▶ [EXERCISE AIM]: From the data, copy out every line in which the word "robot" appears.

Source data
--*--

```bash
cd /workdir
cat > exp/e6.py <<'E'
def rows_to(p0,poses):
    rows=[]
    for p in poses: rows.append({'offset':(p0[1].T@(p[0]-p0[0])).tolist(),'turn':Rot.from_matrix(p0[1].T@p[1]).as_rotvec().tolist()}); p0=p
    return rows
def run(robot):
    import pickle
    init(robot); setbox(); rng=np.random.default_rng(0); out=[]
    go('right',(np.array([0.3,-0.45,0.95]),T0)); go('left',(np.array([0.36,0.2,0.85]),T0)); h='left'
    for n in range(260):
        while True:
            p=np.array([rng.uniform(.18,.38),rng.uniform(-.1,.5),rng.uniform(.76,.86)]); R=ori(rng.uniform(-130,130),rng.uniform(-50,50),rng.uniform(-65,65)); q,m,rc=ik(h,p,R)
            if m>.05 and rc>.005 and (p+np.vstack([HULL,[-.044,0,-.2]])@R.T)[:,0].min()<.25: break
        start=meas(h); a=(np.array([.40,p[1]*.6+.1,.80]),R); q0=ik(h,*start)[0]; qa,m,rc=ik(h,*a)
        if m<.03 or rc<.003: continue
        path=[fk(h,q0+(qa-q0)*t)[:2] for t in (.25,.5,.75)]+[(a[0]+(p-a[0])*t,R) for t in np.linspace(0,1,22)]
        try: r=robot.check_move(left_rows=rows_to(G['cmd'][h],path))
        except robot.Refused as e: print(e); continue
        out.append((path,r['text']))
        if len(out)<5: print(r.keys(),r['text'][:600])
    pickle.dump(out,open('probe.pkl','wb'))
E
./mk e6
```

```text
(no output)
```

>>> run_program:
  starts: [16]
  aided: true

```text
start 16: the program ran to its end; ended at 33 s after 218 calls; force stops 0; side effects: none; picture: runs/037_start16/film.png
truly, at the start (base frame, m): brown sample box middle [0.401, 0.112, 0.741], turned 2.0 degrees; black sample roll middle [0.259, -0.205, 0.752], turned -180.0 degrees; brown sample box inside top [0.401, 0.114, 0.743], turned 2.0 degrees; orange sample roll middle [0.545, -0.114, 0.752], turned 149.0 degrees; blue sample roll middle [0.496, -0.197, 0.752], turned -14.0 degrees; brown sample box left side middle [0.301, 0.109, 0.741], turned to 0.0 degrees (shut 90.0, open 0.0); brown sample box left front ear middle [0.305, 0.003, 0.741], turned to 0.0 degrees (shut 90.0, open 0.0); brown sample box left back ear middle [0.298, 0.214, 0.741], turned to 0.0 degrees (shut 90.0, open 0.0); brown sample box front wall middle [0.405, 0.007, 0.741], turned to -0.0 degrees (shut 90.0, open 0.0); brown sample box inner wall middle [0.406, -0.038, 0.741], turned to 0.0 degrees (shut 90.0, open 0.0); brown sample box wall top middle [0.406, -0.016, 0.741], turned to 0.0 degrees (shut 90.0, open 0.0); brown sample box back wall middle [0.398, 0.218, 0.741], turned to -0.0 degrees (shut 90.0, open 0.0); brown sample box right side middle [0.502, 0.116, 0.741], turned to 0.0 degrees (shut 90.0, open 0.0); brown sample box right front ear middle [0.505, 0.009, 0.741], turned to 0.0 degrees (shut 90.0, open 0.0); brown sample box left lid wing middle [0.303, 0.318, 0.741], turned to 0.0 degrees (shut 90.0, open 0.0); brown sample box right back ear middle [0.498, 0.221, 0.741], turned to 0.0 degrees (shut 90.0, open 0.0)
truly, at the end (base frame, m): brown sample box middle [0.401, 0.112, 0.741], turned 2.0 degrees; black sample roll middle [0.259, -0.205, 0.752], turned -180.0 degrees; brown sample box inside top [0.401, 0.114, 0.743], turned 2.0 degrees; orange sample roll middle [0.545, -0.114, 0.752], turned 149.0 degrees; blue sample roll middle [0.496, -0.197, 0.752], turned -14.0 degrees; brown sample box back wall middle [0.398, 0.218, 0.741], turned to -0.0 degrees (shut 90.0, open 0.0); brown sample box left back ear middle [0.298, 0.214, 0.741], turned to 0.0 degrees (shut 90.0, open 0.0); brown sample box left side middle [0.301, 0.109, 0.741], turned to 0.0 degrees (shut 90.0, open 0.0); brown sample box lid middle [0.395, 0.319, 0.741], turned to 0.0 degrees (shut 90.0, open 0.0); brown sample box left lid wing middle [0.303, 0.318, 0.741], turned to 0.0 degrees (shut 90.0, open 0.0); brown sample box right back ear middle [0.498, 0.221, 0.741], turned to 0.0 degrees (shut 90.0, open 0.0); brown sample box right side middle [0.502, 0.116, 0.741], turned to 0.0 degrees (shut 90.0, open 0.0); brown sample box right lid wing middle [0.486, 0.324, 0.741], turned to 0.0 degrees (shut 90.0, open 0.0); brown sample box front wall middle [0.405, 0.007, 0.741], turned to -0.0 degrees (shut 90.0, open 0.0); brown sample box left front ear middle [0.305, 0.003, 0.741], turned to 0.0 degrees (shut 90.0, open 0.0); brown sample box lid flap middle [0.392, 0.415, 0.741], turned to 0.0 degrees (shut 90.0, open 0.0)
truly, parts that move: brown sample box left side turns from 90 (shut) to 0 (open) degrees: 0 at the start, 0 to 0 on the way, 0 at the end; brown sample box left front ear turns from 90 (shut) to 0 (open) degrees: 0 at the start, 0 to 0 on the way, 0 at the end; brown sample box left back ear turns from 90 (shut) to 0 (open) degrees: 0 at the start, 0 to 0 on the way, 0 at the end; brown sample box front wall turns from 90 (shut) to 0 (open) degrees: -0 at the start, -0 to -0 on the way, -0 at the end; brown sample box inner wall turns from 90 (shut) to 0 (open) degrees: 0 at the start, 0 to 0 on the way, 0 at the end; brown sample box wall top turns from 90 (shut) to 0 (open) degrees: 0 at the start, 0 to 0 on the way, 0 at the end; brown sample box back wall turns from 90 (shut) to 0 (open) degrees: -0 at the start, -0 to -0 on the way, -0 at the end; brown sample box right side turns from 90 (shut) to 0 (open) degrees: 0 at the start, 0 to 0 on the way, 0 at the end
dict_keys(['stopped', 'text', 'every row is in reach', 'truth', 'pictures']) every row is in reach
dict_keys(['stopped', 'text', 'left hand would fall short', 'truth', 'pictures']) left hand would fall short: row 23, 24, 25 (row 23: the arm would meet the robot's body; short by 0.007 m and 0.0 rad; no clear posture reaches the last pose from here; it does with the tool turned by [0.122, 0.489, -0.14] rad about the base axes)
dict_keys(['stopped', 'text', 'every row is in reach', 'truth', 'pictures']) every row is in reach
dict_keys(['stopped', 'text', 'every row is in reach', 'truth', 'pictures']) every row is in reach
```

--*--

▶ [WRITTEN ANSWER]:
def run(robot):
    init(robot); setbox(); rng=np.random.default_rng(0); out=[]
        try: r=robot.check_move(left_rows=rows_to(G['cmd'][h],path))
        except robot.Refused as e: print(e); continue
dict_keys(['stopped', 'text', 'left hand would fall short', 'truth', 'pictures']) left hand would fall short: row 23, 24, 25 (row 23: the arm would meet the robot's body; short by 0.007 m and 0.0 rad; no clear posture reaches the last pose from here; it does with the tool turned by [0.122, 0.489, -0.14] rad about the base axes)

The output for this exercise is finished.